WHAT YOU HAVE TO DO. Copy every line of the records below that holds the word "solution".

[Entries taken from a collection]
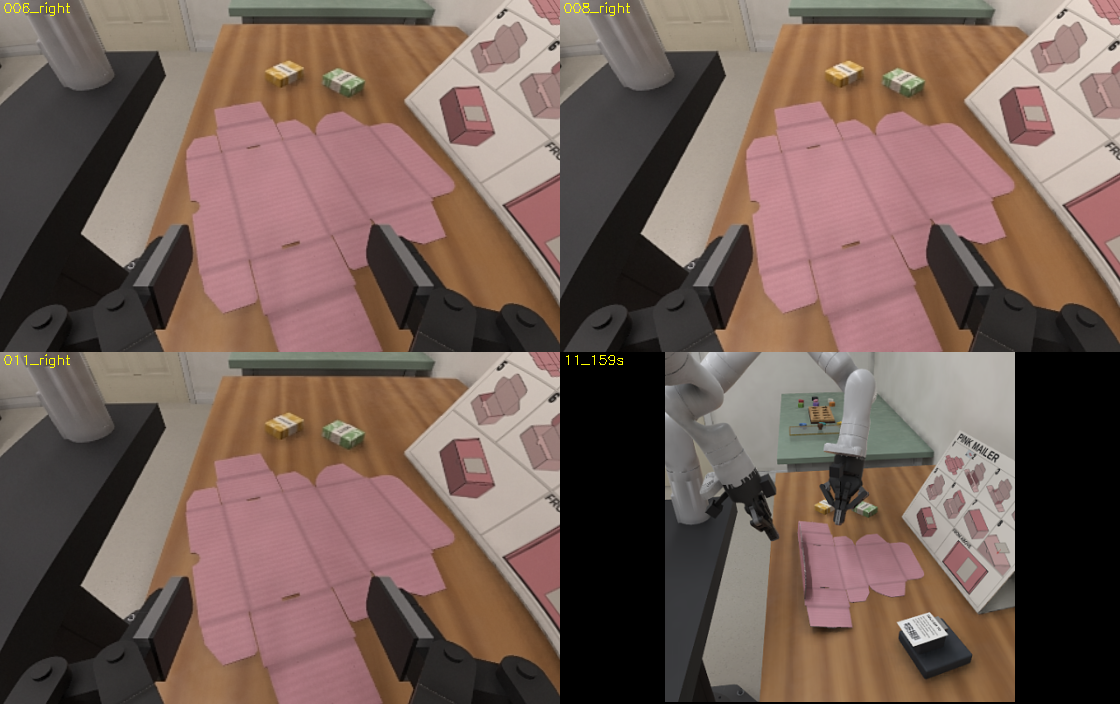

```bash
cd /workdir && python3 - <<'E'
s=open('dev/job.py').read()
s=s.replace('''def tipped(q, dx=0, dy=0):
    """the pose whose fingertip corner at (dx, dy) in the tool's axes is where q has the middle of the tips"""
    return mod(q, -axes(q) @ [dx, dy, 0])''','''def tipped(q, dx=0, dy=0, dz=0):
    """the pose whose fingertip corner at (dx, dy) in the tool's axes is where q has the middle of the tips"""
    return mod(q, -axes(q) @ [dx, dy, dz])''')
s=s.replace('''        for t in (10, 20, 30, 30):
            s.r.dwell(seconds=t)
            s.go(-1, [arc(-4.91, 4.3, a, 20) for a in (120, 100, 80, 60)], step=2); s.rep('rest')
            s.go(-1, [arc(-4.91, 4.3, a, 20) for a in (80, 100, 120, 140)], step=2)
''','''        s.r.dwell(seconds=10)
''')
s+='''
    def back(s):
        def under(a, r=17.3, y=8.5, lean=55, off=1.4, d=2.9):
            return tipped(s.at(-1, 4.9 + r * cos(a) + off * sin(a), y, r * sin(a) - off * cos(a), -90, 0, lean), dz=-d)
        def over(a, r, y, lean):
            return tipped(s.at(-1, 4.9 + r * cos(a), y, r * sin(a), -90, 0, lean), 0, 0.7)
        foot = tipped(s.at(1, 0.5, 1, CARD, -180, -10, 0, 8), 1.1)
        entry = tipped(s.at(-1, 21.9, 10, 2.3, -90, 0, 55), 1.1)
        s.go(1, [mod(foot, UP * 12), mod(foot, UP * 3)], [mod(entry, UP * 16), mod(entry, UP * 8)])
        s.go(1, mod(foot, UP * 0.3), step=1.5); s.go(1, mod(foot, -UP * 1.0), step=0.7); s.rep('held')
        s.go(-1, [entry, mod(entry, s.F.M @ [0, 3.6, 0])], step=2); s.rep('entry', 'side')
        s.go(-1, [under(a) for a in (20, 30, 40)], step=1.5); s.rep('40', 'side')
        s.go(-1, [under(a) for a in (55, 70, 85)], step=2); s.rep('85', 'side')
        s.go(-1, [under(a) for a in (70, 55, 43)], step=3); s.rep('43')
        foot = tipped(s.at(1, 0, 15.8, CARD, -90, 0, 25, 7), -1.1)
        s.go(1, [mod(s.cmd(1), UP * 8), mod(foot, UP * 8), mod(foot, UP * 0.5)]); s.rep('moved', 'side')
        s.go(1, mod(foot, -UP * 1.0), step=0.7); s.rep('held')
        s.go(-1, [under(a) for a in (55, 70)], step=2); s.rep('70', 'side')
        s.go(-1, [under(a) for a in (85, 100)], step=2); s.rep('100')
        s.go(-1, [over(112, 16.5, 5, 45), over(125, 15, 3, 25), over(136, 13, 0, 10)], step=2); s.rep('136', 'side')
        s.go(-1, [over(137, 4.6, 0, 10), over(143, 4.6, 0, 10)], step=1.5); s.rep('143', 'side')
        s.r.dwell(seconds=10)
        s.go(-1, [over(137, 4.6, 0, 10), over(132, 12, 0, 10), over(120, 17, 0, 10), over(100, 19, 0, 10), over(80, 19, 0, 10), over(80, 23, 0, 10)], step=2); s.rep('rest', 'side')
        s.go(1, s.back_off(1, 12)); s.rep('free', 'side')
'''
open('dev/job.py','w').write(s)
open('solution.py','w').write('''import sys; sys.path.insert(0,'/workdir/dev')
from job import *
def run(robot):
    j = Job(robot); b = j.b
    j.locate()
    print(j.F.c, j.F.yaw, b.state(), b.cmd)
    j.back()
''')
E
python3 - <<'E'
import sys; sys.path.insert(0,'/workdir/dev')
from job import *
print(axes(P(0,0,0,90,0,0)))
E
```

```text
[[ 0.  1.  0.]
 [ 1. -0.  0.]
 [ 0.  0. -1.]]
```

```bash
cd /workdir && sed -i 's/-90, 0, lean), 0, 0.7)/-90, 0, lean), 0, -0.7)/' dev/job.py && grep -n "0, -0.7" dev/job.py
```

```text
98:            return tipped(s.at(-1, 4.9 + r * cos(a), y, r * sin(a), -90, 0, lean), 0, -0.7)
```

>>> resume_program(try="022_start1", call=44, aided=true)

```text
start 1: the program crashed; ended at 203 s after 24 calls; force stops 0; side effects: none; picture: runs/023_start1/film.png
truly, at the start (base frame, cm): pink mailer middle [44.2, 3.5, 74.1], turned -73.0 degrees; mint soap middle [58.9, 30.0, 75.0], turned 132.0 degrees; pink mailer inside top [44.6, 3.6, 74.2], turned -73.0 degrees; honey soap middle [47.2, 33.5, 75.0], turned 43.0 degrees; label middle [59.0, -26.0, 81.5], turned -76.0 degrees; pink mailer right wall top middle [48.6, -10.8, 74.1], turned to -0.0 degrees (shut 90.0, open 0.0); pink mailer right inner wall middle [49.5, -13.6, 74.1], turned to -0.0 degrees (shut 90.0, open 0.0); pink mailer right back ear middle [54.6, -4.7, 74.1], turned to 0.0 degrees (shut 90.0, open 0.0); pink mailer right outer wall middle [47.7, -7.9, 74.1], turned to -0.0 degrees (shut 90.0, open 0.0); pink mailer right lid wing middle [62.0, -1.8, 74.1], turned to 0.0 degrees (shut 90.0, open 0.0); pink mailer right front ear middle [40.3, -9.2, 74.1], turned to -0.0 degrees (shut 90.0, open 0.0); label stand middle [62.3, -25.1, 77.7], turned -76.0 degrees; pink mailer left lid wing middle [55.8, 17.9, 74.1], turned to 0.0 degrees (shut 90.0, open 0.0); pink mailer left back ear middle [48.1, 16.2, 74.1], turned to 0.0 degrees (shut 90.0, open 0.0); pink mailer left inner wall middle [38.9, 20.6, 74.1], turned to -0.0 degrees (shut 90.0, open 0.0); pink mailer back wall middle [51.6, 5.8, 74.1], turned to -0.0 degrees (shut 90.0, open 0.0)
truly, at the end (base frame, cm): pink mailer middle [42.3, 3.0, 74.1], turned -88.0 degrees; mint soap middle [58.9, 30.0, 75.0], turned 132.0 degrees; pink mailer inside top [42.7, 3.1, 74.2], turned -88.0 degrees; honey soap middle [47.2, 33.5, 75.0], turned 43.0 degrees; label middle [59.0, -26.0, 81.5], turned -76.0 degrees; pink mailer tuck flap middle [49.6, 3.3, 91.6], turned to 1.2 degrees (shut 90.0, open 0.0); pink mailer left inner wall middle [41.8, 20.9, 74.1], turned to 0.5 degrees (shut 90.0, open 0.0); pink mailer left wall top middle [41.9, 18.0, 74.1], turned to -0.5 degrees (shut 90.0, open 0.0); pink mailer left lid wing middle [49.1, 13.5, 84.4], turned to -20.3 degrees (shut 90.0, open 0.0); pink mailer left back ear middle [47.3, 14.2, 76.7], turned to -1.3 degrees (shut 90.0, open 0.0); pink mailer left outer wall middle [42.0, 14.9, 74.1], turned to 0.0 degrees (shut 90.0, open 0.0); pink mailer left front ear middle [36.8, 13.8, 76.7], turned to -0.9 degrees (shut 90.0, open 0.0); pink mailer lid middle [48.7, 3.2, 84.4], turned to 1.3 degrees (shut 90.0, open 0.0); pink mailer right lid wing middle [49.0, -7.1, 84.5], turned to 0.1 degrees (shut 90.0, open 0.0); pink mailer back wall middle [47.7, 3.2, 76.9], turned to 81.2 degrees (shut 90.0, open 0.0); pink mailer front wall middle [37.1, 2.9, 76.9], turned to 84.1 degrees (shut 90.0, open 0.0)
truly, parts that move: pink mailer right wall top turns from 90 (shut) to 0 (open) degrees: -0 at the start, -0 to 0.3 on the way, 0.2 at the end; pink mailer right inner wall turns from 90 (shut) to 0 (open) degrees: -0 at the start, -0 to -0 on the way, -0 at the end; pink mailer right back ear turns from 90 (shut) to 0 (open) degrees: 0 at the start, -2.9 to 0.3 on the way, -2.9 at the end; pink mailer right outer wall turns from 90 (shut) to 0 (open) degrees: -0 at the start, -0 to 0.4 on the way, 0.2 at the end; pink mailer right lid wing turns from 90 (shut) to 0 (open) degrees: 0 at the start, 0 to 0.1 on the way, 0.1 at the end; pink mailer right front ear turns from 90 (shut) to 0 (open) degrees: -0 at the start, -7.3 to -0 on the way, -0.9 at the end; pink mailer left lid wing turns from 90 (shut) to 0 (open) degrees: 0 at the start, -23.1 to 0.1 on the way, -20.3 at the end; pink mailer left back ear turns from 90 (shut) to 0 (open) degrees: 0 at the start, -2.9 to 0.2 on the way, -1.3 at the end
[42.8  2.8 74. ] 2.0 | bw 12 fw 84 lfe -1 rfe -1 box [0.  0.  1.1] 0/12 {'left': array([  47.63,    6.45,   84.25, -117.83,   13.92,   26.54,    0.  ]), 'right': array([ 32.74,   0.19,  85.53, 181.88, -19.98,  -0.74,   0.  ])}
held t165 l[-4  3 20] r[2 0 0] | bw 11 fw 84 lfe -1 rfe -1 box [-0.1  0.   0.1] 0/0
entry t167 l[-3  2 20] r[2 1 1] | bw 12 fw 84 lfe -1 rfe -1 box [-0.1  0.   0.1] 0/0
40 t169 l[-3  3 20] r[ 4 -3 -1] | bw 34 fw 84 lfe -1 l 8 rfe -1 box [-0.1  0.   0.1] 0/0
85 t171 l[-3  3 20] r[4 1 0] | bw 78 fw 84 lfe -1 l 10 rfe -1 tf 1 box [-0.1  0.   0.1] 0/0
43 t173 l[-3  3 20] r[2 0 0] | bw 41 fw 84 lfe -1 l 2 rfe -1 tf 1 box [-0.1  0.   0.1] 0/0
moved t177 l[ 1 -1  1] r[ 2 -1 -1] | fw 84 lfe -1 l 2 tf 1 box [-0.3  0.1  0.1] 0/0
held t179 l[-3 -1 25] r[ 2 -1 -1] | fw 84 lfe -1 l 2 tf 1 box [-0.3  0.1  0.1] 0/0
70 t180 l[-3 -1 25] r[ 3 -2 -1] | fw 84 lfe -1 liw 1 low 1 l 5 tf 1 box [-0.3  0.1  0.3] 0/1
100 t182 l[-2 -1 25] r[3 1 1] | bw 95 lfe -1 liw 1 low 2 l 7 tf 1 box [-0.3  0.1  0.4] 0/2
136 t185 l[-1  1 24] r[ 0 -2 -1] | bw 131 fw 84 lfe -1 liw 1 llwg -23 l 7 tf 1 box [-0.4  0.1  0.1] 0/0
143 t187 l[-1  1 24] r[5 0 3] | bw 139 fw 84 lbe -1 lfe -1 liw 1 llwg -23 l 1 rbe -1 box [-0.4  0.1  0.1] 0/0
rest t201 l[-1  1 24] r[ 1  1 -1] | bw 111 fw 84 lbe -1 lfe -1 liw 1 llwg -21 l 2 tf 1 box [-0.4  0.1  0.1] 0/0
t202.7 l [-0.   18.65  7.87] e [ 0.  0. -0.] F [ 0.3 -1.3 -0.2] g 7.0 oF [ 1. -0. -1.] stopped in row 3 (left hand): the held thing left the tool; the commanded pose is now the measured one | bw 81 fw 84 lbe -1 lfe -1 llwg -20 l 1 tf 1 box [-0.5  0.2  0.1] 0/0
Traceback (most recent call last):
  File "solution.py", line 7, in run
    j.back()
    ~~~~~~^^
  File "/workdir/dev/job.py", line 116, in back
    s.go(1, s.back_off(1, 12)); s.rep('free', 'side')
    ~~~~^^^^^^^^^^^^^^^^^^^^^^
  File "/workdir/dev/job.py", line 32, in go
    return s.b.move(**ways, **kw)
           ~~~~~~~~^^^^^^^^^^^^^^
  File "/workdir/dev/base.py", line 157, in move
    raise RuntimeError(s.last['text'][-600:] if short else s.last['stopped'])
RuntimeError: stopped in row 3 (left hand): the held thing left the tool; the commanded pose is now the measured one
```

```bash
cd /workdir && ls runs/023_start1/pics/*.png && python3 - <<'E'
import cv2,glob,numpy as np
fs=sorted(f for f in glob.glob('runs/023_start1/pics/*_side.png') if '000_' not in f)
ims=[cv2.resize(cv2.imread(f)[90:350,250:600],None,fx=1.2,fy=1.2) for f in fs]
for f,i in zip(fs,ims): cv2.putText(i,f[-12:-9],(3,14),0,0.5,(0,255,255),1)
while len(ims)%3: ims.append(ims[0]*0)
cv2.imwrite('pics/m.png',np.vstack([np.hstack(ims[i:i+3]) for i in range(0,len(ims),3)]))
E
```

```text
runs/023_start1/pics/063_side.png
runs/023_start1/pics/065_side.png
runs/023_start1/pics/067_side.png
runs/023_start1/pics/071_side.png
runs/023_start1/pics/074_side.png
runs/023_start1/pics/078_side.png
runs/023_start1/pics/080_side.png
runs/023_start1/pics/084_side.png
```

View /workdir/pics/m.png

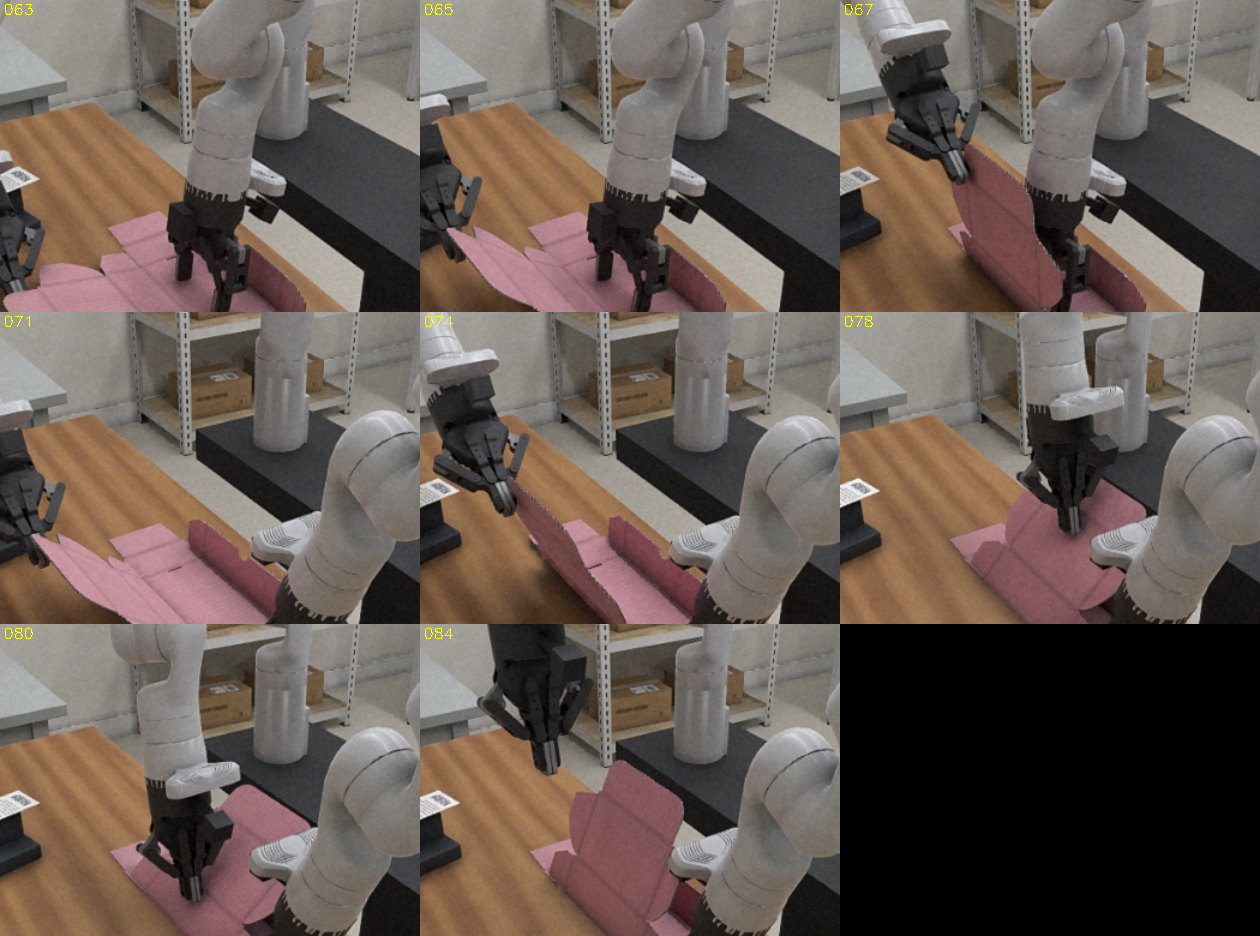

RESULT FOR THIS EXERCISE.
open('solution.py','w').write('''import sys; sys.path.insert(0,'/workdir/dev')
  File "solution.py", line 7, in run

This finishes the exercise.